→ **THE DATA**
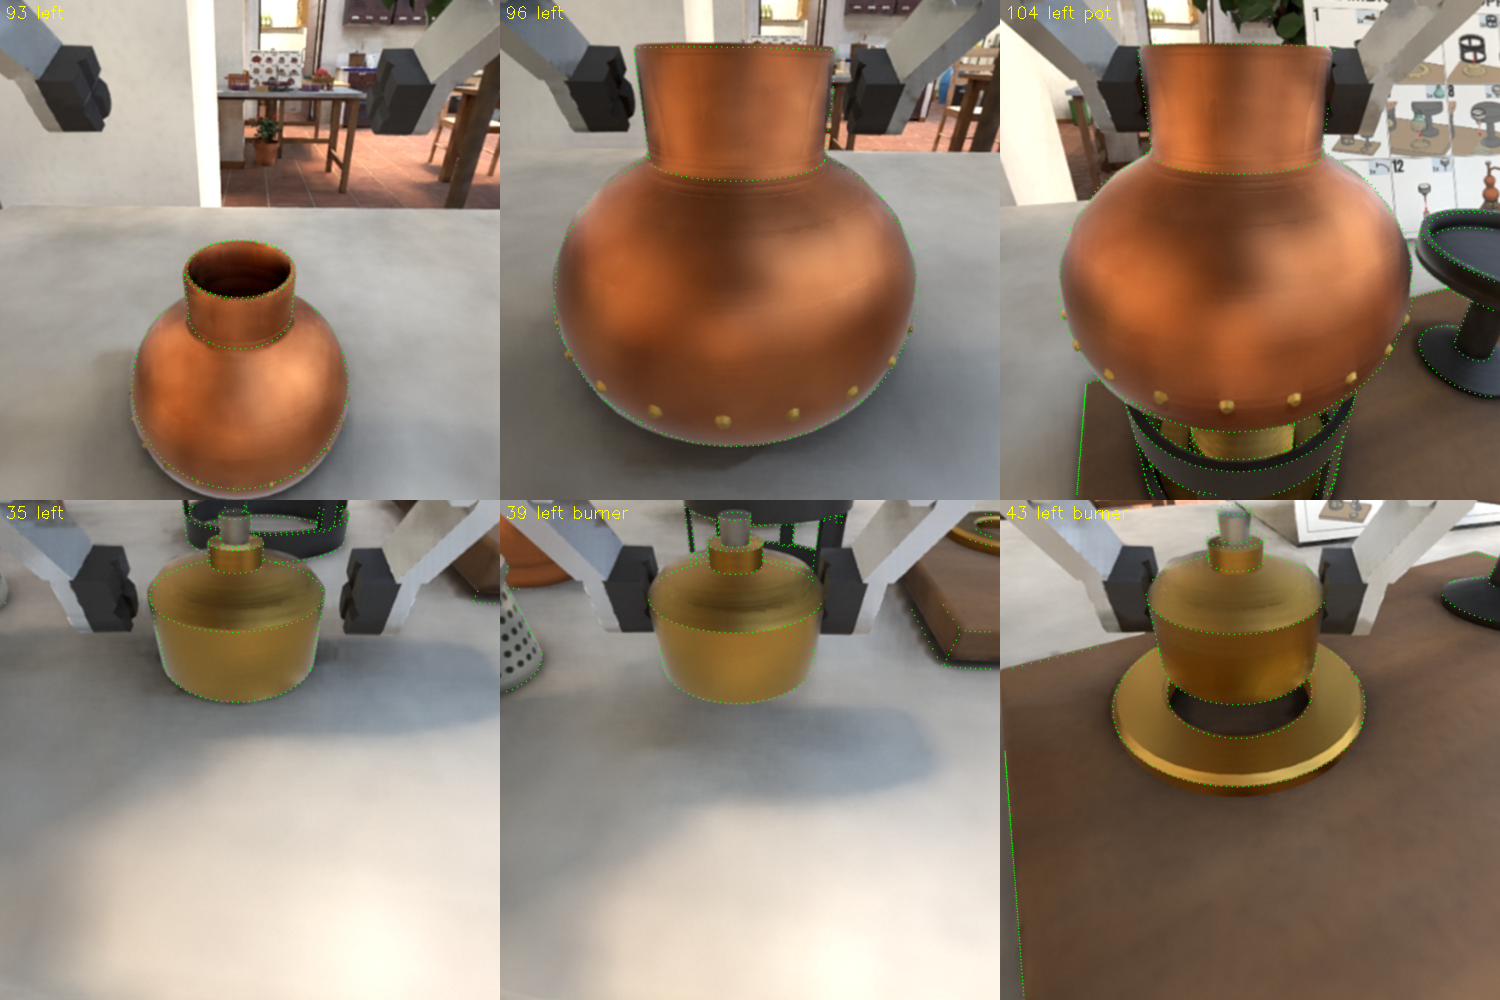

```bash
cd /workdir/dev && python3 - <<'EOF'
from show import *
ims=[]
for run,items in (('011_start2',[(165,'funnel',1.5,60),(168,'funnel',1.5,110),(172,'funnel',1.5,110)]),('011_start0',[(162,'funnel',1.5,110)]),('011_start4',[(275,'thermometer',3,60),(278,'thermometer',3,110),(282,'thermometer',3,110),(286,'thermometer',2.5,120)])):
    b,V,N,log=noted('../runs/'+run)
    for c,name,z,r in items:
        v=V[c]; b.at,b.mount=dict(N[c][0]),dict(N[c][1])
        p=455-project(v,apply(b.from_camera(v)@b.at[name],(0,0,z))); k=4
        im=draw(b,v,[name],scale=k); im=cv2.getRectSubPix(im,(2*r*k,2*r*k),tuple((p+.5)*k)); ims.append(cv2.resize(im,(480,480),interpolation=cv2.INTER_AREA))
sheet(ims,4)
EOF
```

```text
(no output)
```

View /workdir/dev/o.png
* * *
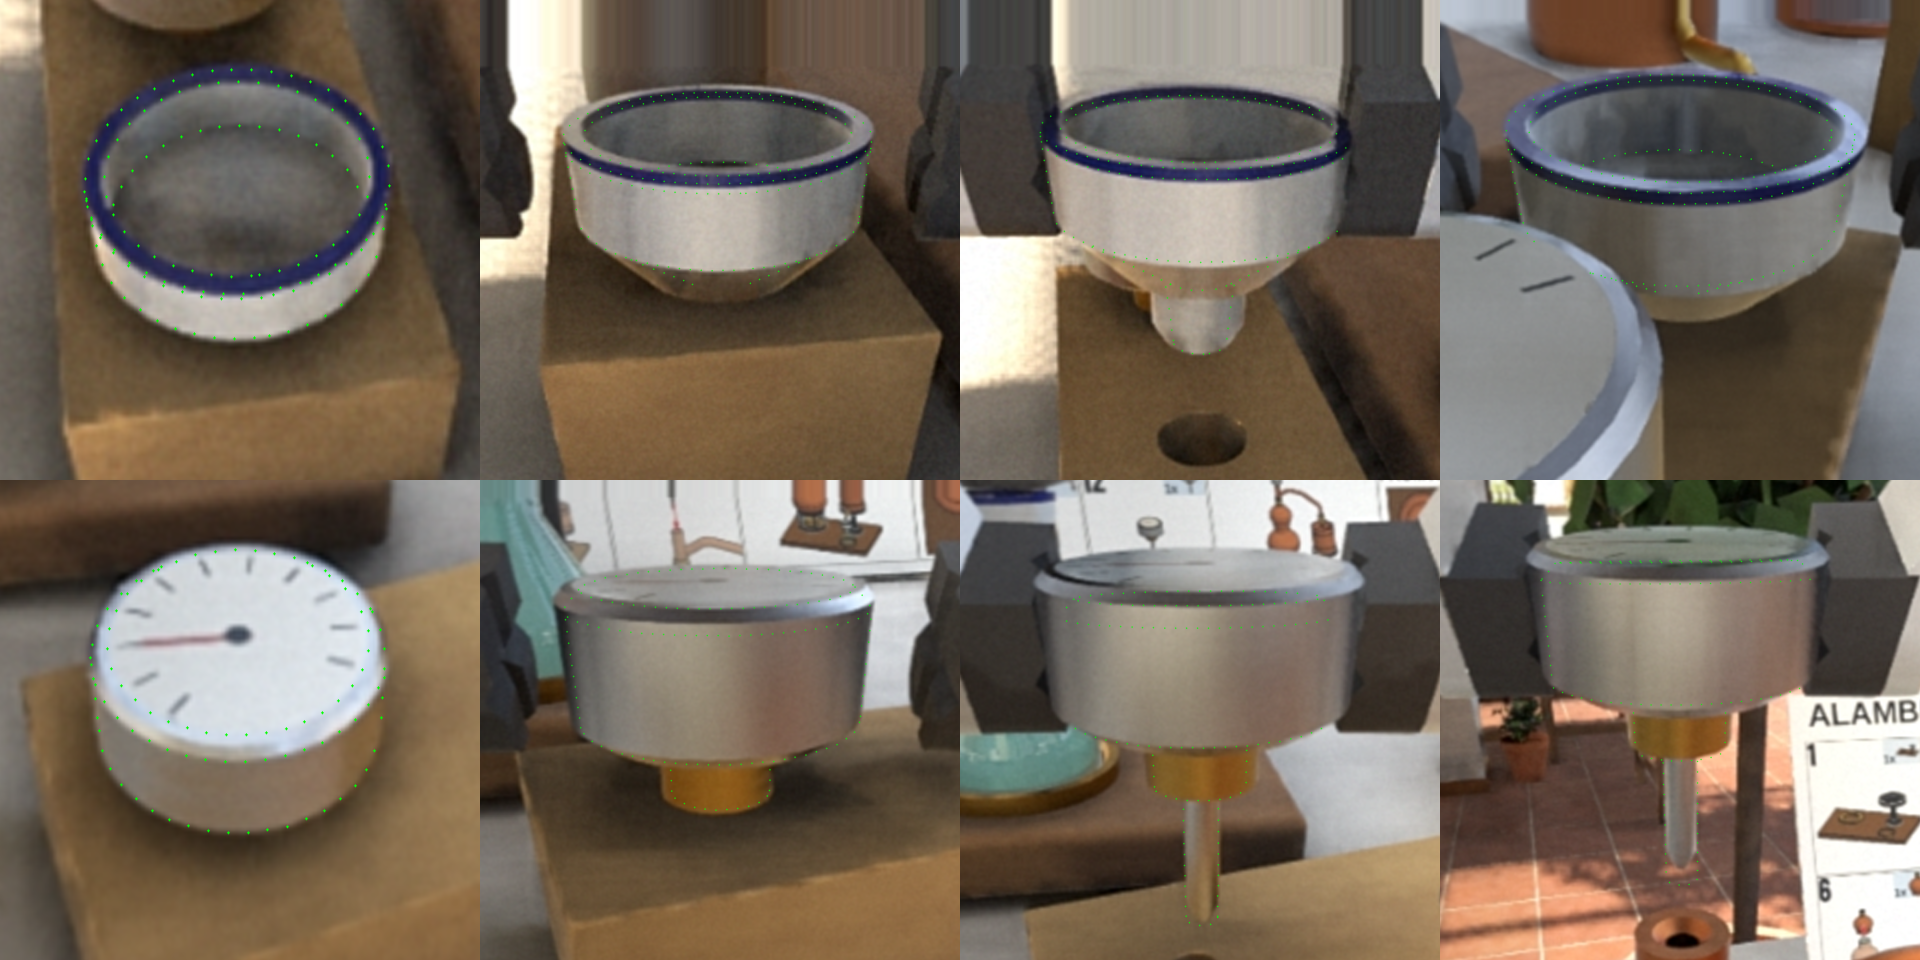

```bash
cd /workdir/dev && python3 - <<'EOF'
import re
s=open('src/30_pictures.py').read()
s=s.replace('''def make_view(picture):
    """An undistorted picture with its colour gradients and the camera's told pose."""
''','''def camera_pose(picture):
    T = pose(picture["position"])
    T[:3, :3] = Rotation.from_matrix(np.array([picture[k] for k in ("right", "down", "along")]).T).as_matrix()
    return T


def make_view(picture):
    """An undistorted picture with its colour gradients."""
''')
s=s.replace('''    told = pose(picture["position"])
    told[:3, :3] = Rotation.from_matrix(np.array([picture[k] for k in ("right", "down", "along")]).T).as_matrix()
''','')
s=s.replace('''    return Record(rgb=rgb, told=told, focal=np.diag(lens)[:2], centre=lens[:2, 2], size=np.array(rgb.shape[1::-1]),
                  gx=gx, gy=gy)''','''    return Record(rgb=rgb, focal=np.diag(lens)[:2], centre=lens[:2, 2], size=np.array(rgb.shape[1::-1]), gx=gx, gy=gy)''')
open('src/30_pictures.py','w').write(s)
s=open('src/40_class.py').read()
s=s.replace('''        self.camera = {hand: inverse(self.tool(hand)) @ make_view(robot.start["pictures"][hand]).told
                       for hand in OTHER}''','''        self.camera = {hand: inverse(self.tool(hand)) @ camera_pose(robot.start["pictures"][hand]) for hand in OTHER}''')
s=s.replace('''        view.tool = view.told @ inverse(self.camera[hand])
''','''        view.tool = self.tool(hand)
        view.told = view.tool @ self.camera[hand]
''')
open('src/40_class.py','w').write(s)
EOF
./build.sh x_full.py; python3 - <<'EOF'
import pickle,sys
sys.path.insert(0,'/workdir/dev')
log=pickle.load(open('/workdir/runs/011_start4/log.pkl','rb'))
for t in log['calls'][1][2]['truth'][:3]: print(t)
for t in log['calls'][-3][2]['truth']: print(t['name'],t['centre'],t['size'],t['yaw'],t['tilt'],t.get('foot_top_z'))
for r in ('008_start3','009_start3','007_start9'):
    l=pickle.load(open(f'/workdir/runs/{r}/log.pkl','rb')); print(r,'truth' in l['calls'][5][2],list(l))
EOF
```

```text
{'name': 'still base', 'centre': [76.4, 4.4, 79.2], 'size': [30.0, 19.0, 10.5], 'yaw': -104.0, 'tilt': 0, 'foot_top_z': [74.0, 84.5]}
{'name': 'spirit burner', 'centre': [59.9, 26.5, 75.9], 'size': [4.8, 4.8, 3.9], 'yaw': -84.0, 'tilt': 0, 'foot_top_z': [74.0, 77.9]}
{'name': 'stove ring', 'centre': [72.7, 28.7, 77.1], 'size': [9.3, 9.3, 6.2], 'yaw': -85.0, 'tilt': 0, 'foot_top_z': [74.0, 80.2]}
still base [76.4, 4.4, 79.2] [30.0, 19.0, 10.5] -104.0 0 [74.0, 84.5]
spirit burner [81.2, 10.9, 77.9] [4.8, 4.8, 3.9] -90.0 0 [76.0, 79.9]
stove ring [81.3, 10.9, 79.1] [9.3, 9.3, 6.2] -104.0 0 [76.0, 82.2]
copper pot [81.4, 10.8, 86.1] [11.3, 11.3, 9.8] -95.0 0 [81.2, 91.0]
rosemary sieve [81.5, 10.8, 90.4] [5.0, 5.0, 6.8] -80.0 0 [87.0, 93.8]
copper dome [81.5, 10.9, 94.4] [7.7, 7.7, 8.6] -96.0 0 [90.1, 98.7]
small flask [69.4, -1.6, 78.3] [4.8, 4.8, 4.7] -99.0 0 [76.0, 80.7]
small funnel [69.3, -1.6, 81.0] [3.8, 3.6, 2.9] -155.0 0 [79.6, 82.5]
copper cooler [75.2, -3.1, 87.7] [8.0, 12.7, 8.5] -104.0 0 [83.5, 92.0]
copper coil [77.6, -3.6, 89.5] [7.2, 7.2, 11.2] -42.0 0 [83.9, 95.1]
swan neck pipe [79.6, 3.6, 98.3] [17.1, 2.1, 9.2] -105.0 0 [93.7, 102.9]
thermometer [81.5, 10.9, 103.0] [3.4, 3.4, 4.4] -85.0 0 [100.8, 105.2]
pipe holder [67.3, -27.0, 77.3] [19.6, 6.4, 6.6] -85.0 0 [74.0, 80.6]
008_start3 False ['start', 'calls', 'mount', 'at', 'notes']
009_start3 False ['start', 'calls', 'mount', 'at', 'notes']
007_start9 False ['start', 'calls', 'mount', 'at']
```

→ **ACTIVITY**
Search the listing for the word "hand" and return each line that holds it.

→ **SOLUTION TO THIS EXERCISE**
s=s.replace('''        self.camera = {hand: inverse(self.tool(hand)) @ make_view(robot.start["pictures"][hand]).told
                       for hand in OTHER}''','''        self.camera = {hand: inverse(self.tool(hand)) @ camera_pose(robot.start["pictures"][hand]) for hand in OTHER}''')
s=s.replace('''        view.tool = view.told @ inverse(self.camera[hand])
''','''        view.tool = self.tool(hand)
        view.told = view.tool @ self.camera[hand]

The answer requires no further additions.